Genome project brings citrus industry closer to stopping greening
Researchers from California and Florida reached a milestone in the in the search to develop a citrus greening-resistant tree by sequencing the genome of a plant that’s closely related to citrus trees.
Scientists believe they’ve found genes to start making trees more tolerant or resistant to certain diseases, including huanglongbing, HLB, also known as citrus greening.
University of Florida-Institute of Food and Agricultural Sciences (UF/IFAS) researchers, along with scientists from the University of California-Berkeley, the U.S. Department of Energy’s Joint Genome Institute and the University of Florida’s Interdisciplinary Center for Biotechnology Research worked on the project, according to a University of Florida news release.
The trifoliate orange genome, which would take 54,000 pages of paper to print, will help citrus tree breeders to guard against invasive pests and viruses.

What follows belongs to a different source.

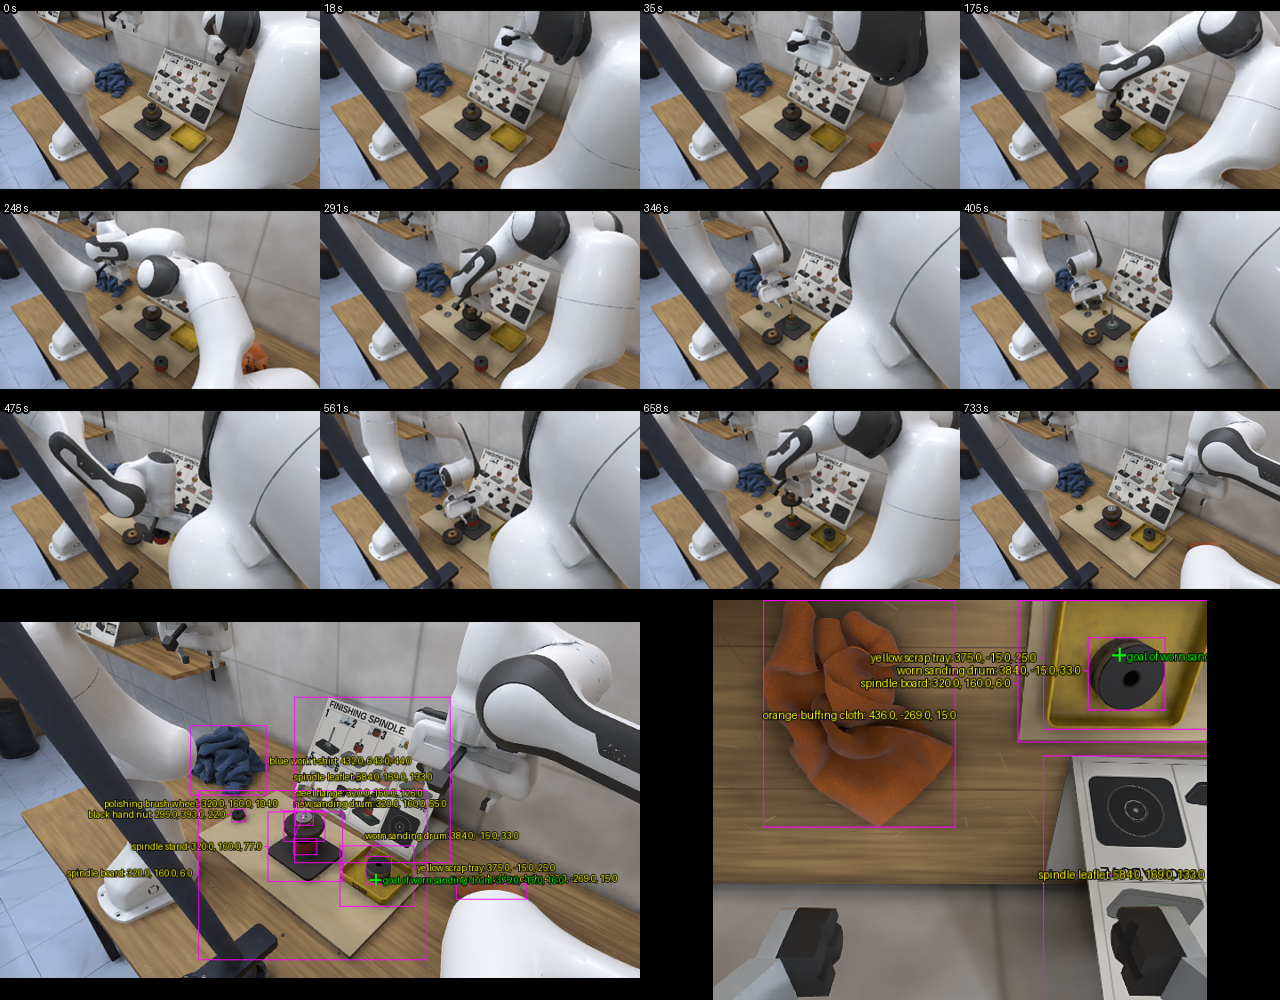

“Very importantly, trifoliate orange and its hybrids have genes that can confer high tolerance to citrus greening and resistance to the Asian citrus psyllid, the insect that transmits greening to citrus,” said Zhanao Deng, a senior author on the new UF/IFAS-led study, said in the release. “This genome can be used as a reference template to sequence widely used trifoliate orange hybrid rootstock varieties.”
Fred Gmitter, UF/IFAS professor of citrus breeding genetics and co-author of the study, said trifoliate orange is rarely seen, because it’s usually the rootstock of the tree and are underground. Trifoliate and its hybrids were used as rootstock for more than three million citrus trees in Florida in 2018-19.
“Our trifoliate orange genome will allow scientists to develop new tools that can more speedily transfer beneficial genes into sweet oranges, grapefruit and breeding of new scion cultivars, which grow above the ground,” Deng said in the release.